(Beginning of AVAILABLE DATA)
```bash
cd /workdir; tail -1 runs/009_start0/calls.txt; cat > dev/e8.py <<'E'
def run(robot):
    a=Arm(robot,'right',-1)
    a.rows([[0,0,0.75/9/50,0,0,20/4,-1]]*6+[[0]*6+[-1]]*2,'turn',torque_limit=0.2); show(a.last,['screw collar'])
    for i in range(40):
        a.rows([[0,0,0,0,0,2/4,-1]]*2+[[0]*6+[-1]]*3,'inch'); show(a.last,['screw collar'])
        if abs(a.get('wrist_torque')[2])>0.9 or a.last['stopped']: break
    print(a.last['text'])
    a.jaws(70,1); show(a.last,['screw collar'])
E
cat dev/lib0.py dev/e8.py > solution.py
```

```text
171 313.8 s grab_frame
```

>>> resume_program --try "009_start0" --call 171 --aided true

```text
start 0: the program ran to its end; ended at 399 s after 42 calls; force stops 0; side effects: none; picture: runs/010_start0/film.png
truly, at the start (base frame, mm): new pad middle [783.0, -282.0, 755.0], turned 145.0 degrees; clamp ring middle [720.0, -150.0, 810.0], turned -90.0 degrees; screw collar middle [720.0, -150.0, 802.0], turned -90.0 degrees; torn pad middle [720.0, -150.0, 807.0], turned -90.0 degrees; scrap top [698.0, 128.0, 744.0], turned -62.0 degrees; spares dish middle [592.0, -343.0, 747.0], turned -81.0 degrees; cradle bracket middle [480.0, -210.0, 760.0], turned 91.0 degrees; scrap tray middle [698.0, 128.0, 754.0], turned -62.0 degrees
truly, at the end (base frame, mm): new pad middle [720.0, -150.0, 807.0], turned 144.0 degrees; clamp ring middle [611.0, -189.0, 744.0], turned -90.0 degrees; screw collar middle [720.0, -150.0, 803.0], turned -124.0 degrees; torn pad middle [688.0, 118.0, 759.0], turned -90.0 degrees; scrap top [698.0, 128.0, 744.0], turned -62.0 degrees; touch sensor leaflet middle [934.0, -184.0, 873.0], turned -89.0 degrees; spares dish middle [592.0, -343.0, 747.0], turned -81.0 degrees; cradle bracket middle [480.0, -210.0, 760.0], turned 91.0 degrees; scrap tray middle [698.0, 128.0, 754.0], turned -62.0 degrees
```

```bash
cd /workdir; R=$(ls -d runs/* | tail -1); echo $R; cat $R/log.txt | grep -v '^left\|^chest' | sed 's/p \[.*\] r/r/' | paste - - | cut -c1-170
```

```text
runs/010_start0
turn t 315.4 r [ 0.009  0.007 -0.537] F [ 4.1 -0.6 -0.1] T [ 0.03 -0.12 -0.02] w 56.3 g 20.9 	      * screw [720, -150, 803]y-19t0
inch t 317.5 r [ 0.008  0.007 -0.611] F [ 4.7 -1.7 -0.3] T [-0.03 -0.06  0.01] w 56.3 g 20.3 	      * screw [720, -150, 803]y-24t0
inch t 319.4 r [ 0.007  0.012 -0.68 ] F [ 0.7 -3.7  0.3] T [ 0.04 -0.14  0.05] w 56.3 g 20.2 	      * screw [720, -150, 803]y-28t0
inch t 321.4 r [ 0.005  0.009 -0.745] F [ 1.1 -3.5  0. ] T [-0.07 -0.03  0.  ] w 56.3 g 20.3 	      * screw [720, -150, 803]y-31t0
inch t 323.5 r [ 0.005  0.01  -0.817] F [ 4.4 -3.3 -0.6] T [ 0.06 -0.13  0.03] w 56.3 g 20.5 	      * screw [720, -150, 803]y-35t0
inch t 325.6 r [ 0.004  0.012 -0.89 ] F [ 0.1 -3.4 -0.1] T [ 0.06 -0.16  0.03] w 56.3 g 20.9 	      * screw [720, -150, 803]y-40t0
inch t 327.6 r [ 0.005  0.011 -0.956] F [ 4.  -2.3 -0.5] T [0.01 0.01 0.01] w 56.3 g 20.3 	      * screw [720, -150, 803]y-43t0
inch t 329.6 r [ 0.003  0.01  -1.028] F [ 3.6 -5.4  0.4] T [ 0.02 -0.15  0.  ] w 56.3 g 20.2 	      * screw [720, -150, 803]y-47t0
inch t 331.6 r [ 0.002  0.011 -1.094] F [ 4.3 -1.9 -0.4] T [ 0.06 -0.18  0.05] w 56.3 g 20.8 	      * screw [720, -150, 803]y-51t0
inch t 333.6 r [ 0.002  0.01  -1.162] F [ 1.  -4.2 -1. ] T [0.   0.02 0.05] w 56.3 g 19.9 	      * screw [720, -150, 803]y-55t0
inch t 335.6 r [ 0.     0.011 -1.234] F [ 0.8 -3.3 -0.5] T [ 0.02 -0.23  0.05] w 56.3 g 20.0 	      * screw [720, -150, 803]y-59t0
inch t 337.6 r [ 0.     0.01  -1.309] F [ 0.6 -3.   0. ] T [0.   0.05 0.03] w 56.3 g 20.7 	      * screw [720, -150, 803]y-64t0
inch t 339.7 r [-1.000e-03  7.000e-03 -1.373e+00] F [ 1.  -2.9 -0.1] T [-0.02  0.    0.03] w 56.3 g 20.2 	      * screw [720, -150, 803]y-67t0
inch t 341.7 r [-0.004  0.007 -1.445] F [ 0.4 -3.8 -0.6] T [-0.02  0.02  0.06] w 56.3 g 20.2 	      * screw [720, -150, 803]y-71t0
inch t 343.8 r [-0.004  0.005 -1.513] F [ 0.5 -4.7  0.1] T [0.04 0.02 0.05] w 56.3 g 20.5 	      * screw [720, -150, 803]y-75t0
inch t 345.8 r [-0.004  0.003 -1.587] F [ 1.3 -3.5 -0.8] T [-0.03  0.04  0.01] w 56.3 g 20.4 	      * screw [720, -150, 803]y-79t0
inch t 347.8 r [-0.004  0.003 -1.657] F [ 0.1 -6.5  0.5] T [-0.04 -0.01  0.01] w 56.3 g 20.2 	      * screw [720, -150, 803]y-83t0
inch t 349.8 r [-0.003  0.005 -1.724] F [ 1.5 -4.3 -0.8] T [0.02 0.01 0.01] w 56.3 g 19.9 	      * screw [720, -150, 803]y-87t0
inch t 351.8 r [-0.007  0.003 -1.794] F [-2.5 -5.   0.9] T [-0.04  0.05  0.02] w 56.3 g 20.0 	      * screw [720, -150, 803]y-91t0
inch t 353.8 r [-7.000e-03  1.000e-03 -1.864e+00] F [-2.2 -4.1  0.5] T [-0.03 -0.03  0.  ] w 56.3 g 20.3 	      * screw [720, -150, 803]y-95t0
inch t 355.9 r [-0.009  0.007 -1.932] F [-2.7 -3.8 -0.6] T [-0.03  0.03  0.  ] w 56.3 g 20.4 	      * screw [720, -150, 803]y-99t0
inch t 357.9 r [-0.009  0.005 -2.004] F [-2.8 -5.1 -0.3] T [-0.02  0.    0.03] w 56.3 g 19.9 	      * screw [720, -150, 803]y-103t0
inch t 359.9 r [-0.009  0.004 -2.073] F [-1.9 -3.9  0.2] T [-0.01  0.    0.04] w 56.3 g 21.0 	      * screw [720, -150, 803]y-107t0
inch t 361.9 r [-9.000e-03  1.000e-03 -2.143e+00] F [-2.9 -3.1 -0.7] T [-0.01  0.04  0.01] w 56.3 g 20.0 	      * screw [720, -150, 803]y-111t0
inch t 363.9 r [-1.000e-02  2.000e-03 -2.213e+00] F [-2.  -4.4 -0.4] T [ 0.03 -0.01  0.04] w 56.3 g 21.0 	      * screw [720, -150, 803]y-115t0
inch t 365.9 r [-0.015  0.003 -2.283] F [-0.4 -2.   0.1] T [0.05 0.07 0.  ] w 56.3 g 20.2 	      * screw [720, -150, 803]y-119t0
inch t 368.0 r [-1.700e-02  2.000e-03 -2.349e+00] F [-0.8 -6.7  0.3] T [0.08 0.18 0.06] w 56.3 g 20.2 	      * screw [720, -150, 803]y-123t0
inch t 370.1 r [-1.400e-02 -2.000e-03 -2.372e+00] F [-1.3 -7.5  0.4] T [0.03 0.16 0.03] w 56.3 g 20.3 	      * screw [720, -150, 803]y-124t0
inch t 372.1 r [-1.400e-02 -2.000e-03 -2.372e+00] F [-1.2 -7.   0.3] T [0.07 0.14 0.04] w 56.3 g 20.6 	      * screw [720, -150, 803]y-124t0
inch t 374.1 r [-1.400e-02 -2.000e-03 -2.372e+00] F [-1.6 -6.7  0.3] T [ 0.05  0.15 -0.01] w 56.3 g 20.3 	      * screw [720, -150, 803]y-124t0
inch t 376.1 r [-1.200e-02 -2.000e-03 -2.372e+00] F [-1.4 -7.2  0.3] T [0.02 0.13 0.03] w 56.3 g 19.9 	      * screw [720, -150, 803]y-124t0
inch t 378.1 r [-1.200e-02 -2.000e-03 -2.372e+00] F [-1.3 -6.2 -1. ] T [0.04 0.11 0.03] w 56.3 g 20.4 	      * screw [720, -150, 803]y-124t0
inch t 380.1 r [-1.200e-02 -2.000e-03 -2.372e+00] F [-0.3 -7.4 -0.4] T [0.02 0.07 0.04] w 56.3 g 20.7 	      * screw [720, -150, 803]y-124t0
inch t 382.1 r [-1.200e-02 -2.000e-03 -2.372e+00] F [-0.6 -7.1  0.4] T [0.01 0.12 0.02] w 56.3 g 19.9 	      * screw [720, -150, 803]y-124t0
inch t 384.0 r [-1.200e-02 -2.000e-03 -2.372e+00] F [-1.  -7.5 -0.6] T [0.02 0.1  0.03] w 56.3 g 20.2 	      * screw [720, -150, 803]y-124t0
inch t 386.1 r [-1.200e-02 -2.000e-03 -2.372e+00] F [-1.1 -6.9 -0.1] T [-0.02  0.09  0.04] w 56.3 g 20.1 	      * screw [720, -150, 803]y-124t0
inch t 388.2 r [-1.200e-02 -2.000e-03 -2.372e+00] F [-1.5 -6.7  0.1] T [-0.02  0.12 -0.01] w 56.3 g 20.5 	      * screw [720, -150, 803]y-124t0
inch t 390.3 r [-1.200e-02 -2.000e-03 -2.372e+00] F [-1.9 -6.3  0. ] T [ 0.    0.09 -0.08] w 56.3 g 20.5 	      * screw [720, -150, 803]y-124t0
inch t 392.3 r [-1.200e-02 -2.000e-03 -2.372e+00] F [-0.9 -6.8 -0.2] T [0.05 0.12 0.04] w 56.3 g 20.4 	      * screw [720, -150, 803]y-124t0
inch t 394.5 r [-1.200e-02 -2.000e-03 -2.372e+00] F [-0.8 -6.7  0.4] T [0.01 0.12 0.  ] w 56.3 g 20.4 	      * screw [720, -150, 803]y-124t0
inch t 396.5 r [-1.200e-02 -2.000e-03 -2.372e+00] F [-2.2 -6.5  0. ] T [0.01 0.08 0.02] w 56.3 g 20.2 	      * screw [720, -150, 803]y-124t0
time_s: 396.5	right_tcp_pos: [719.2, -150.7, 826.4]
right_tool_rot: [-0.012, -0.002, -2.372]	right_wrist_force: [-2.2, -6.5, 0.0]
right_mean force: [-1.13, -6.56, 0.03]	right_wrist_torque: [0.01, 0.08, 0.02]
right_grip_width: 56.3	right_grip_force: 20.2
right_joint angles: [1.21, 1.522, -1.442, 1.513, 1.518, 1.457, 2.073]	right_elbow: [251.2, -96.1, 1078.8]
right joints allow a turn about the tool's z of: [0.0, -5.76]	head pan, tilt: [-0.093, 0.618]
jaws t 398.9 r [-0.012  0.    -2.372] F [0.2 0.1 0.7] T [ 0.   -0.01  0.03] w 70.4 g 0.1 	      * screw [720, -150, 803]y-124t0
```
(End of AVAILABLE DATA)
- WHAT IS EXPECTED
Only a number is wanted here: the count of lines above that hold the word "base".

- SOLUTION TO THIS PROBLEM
2